Peter acquiesced with a nod. The Tsar and the priest understood each other.

Theodosius looked as if he would reply, but said nothing; a sarcastic smile distorted his little face, which resembled the snout of a bat, and he shrank back into himself, green with rage, as if he had taken poison. Well he understood what “exhortation” meant. Pitirime, the bishop sent to Kerjenetz to convert the Raskolniks, had only recently reported to the Emperor: “They have been tortured with exceeding cruelty; even their entrails came out.” And the Tsar in his ukase forbade that father Pitirime should be blamed for his “apostolic work.” It is easy to speak about love, but in reality, as the Raskolniks complained, “Dumb teachers stand in the torture chambers, in their hands they hold the knout instead of the Gospels, and fire takes the place of Apostles to instruct them.”

This was, however, the same ecclesiastical policy of dissimulation Theodosius himself had been preaching; but Feofan had out-run him and he felt his reign was over.

“There is nothing to be astonished at,” continued the prelate in a loud voice, “if uncultured peasants, in their extreme ignorance, err from the right way and commit mad acts. What is astonishing is that among the great nobles, among the Tsar’s servants, some are to be found, who in their wisdom and feigned humility are worse than Raskolniks. It has come so far that even the most worthless insolently take part in vile actions.

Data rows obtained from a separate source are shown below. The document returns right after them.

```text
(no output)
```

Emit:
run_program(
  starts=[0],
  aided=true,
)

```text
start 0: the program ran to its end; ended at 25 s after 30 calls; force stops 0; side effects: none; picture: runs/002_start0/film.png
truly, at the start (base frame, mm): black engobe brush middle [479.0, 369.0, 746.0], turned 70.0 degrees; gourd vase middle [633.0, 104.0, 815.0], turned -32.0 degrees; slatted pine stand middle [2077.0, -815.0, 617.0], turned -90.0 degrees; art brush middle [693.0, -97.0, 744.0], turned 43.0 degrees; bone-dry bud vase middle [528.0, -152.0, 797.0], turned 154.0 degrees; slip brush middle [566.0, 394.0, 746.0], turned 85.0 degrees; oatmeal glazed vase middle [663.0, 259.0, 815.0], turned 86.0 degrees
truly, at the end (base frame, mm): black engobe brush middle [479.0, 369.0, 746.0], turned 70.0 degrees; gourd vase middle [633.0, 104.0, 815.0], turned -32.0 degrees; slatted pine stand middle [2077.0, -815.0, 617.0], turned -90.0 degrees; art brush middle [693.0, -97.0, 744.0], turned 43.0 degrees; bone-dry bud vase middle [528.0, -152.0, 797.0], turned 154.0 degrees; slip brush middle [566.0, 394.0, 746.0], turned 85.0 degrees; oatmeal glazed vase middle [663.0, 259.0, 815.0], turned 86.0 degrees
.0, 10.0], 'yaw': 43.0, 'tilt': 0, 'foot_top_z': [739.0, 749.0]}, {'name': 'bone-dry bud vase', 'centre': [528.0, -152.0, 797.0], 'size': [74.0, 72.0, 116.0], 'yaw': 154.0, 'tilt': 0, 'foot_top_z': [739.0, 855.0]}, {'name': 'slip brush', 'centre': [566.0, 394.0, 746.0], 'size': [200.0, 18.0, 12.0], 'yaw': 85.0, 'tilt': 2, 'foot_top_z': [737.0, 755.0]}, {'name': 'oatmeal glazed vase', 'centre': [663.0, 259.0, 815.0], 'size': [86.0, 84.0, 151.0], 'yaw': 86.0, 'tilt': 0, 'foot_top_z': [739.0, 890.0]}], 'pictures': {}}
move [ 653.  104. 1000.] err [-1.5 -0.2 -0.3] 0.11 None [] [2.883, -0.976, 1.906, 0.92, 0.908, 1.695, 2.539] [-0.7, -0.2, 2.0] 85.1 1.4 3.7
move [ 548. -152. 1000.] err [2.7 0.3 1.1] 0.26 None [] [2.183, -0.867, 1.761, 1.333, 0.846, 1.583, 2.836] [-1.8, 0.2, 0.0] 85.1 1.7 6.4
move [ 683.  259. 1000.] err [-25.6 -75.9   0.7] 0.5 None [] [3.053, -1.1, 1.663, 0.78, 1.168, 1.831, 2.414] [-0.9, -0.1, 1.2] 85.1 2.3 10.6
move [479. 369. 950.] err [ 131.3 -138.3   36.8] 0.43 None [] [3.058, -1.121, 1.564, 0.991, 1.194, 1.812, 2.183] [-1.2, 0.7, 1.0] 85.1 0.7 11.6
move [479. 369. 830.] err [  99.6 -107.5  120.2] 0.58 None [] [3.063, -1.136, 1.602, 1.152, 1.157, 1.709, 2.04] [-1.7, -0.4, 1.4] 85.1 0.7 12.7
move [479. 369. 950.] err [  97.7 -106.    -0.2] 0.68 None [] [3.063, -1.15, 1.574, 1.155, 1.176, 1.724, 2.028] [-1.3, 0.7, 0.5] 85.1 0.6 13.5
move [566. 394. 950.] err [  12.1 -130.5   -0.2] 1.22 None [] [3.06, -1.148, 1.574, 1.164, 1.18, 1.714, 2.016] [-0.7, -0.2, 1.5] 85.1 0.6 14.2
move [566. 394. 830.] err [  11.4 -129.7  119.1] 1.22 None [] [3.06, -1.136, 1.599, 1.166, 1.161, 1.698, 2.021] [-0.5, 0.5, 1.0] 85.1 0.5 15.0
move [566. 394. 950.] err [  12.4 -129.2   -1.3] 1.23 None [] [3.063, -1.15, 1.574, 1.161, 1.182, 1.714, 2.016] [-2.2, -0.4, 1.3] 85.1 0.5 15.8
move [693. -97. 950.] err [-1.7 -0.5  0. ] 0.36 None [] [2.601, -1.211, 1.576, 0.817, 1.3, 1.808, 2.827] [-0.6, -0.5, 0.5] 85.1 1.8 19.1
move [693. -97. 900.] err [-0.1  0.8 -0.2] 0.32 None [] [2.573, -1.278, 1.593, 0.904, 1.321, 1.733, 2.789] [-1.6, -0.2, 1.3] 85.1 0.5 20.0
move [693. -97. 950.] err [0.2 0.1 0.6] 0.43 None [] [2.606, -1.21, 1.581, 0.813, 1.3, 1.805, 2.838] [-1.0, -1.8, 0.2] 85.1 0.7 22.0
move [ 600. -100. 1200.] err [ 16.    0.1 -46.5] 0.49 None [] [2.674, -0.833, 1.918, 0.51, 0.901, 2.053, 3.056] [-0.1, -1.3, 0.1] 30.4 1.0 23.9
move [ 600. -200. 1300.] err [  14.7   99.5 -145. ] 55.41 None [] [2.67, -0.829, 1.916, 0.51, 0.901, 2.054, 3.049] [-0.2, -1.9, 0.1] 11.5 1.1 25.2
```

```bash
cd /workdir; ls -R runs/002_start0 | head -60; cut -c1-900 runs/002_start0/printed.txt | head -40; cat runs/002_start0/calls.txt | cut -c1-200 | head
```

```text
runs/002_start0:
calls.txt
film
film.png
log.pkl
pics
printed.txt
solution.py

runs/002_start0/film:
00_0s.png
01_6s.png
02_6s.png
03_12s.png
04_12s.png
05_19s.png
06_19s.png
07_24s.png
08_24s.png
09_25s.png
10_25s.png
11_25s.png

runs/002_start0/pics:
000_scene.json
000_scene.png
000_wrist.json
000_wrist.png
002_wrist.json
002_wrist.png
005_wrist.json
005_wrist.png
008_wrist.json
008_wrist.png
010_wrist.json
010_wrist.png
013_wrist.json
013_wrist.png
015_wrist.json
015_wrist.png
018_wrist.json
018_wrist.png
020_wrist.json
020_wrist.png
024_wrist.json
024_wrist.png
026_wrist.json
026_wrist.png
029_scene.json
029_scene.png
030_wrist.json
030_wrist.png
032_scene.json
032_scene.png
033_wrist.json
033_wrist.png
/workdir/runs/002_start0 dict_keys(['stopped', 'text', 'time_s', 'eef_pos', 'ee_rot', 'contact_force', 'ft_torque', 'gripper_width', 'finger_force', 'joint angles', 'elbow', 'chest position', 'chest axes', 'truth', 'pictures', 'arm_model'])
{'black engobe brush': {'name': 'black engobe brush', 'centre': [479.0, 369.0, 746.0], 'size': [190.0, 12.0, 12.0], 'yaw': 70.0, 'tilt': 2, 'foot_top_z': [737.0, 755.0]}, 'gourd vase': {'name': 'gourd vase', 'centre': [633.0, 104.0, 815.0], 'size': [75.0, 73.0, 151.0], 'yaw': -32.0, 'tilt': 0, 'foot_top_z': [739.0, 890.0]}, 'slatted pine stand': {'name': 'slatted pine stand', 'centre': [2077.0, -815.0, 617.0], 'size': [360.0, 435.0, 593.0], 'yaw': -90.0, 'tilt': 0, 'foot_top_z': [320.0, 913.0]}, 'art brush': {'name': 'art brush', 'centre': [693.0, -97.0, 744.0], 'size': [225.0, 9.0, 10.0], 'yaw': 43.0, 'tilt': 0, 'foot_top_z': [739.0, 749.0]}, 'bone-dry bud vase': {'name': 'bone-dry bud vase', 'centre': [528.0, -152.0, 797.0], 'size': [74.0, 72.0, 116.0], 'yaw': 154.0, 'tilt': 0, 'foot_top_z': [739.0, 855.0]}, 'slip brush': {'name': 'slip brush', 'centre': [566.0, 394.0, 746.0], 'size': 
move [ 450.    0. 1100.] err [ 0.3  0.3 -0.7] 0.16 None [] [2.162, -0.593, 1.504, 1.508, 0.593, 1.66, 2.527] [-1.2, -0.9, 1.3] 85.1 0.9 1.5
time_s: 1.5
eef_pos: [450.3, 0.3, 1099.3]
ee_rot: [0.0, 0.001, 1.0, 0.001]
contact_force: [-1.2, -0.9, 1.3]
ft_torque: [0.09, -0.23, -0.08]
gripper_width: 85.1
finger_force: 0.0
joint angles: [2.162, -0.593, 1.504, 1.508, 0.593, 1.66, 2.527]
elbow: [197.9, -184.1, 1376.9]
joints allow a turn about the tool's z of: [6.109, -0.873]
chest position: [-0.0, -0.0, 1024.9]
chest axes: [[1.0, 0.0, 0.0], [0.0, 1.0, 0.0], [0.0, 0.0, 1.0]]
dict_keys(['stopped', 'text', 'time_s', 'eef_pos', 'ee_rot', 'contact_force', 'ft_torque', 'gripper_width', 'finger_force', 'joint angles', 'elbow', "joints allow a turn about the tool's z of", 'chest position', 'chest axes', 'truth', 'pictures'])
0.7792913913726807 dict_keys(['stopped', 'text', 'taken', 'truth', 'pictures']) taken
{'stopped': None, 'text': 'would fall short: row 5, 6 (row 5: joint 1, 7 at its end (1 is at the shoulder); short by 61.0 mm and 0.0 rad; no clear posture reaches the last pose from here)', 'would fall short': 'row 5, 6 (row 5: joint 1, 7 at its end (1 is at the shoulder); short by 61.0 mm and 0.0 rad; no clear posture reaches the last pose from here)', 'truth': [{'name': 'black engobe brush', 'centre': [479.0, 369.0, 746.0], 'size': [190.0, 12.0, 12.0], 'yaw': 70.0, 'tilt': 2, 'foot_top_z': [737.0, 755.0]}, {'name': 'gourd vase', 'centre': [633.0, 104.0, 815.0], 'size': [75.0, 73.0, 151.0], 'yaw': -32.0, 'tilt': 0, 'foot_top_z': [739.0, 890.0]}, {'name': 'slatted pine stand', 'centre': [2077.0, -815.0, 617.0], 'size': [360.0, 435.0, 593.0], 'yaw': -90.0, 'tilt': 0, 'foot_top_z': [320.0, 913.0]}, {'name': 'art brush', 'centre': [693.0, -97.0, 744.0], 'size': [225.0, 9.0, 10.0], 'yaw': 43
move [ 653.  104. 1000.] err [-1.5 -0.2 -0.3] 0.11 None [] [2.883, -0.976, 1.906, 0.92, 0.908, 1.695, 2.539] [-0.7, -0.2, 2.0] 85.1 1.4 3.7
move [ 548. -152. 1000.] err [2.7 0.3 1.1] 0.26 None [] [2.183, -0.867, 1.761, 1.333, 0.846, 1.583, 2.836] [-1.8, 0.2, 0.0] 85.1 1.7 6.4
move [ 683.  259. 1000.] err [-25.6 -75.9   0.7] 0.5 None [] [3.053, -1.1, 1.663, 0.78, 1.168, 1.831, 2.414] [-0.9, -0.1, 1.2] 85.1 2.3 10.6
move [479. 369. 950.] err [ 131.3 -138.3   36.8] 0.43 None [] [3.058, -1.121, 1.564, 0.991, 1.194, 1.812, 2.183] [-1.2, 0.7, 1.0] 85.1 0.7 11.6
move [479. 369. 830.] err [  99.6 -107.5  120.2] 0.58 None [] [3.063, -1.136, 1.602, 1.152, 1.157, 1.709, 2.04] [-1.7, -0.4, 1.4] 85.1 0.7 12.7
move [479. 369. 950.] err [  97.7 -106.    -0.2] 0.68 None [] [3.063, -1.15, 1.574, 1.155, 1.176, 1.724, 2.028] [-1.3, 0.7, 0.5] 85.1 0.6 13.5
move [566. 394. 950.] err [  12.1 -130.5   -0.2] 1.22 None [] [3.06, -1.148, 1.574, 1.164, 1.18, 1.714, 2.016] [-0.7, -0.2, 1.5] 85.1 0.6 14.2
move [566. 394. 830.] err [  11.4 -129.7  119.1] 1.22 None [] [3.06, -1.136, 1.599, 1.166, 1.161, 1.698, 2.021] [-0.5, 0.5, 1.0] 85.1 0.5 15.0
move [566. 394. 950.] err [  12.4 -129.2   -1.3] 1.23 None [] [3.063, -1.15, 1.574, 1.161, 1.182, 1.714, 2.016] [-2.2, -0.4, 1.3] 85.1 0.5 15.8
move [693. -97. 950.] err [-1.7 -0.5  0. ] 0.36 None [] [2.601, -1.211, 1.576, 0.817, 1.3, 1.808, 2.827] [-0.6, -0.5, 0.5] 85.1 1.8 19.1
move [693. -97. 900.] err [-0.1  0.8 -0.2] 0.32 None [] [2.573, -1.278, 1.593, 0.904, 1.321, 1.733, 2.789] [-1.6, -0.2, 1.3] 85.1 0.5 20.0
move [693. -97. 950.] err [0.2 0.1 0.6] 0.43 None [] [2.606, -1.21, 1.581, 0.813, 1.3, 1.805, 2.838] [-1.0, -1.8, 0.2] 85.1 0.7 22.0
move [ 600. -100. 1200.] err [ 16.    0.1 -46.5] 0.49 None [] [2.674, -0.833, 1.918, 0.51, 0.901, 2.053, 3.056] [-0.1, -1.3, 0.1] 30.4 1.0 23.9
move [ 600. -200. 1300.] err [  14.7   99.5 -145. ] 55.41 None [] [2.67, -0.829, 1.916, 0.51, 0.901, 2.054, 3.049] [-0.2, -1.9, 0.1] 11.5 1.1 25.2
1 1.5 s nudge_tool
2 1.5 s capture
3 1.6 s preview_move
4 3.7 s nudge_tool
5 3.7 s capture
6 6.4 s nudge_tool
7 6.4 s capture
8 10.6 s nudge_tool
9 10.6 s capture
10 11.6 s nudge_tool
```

Already the scum of the people, unprincipled men, born for nothing else than to be fed by the labour of others, rise up against their Tsar, against the Lord’s Christ. When they receive their daily bread, they ought to wonder and say, ‘Whence cometh this to us?’ The story of King David is repeating itself; David, against whom the blind and lame rebelled. Our pious monarch who has done so much for Russia, by whose providence all have received security and honour, has only earned himself a bad name, and his life is full of sorrows. Having prematurely aged himself by hard toil, and when unmindful of his health, thinking only of thecountry’s welfare, he is rushing, as it were, on to his death, there are yet those who say, ‘He lives too long.’ O sorrow, shame on thee, thee, O Russia! let us beware lest the whole world say of us: ‘The Tsar is worthy of such an empire, but the people are unworthy of such a Tsar.’”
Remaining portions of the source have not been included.